Discussions around what drives this bias suggest that stereotypically Black features may activate negative racial stereotypes that can result in associations with fear (Golkar et al., 2015; Olsson et al., 2005). A body of research is focused on identifying what aspects of a Black face lead to negative associations for White participants. Some studies find that darker skin tone is what drives the effect (Maddox & Gray, 2002). Alternatively, some research suggests that facial features and skin tone are used together (Deregowski et al., 1975; Livingston & Brewer, 2002), while others argue that they are used independently to inform these negative associations (see for a review, Hagiwara et al., 2012; Stepanova & Strube, 2009).

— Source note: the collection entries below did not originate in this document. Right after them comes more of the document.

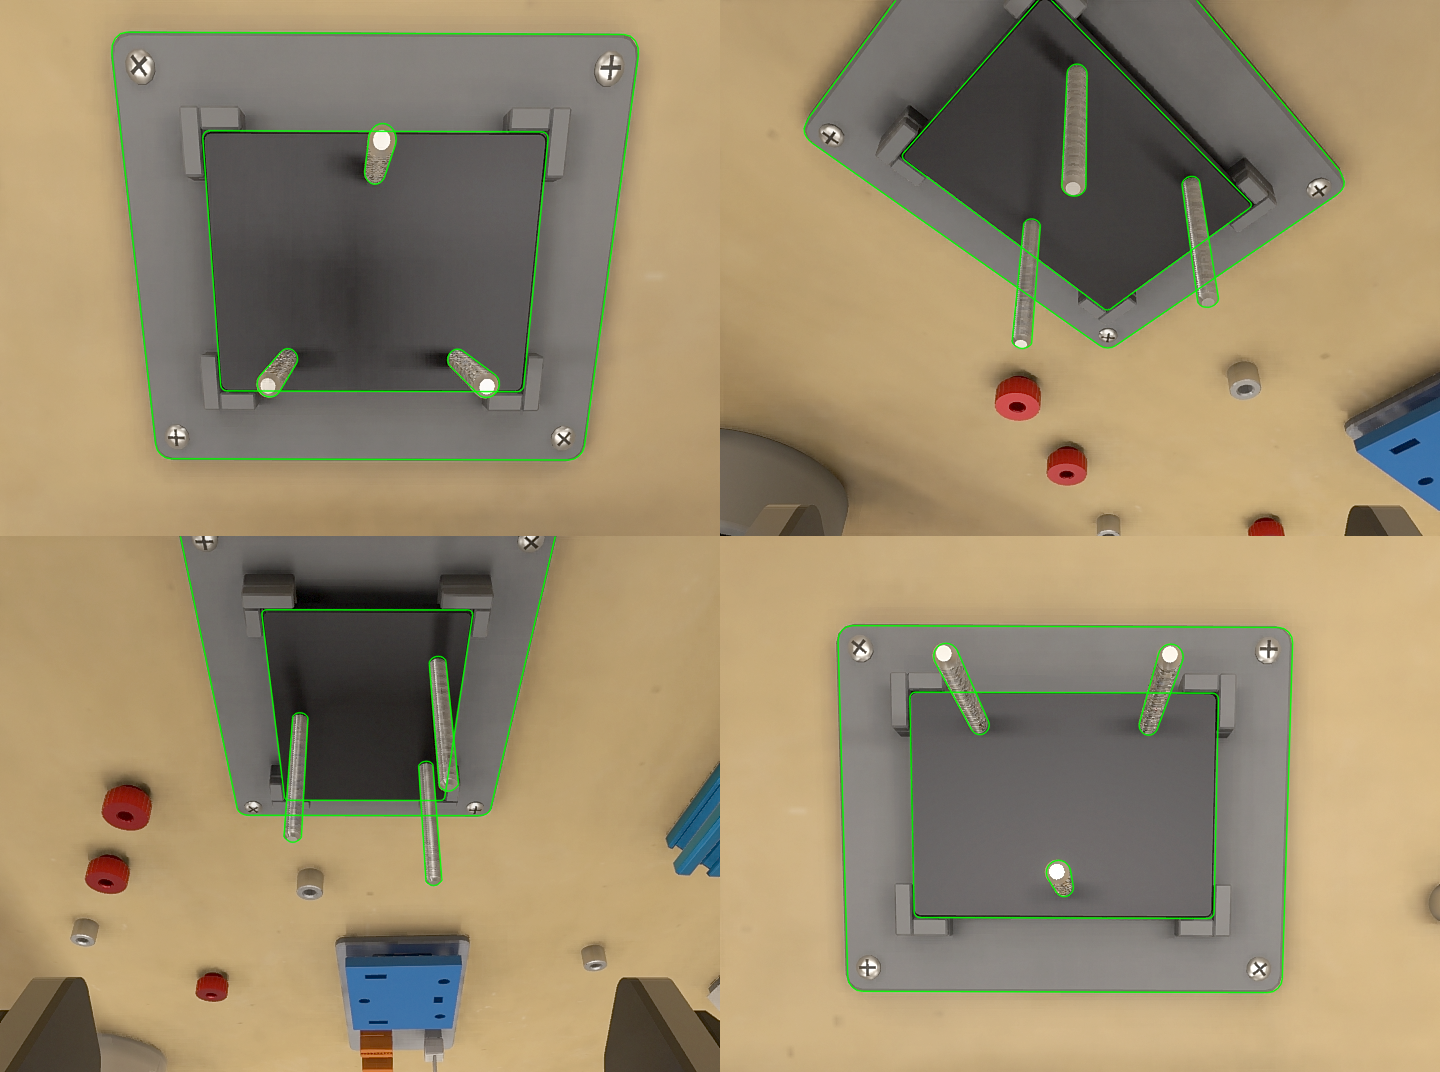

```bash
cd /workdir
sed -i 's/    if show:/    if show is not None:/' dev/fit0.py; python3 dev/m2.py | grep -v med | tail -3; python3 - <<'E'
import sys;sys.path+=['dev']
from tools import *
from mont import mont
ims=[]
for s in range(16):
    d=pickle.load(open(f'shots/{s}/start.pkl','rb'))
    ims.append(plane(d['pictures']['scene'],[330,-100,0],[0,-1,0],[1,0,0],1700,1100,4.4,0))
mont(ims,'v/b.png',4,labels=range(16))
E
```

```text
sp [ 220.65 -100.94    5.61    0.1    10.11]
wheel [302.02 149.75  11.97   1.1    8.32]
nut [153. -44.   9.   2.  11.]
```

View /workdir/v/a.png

Although this is important work that aims to better understand what features cue negative responses, these studies did not test the specific features, or combination of features, that compose a stereotypical Black face—which is the next step in understanding why some within-race faces are judged especially harshly. One study did test specific features to determine prototypicality for several race groups. Strom et al. (2012) tested how facial metrics (e.g., face width, feature size) and skin tone influenced judgments of prototypicality across Black, White, and Korean faces. Results for Black faces showed that facial metrics had the biggest influence on White perceivers’ prototypicality ratings, while skin tone was consistently impactful for Black and Korean perceivers. Black face prototypicality was not specifically identified by metrics; however, relative to White faces, Black faces were rated as having a wider nose, thicker lips, and a wider jawline (Strom et al., 2012). Aside from this study, the bulk of the research that attributes behavioral associations to Black face-types generally suggests that stereotypicality includes some combination of a wider nose, fuller lips, and darker skin (e.g., Blair, 2006; Blair et al., 2004a, 2004b). Thus, testing and identifying what features specifically define a stereotypically Black face will inform what cues associations to criminality and negative judgments.

People have stereotypes about what makes a criminal face (MacLin & Herrera, 2006; MacLin & MacLin, 2004): they have long, shaggy, dark hair; tattoos; beady eyes; pockmarks; and scars. Faces rated high in criminality may also be identified from police lineups on appearance alone (Flowe & Humphries, 2011), and such a response is associated with Criminal face-type bias. Similarly, participants making speeded first impression judgments of convict faces revealed that criminality was determined immediately and was related to judgments of low trustworthiness and high dominance (Klatt et al., 2016). These studies focused on Caucasian faces, but similar biases occur for Black faces (e.g., Kleider et al., 2012).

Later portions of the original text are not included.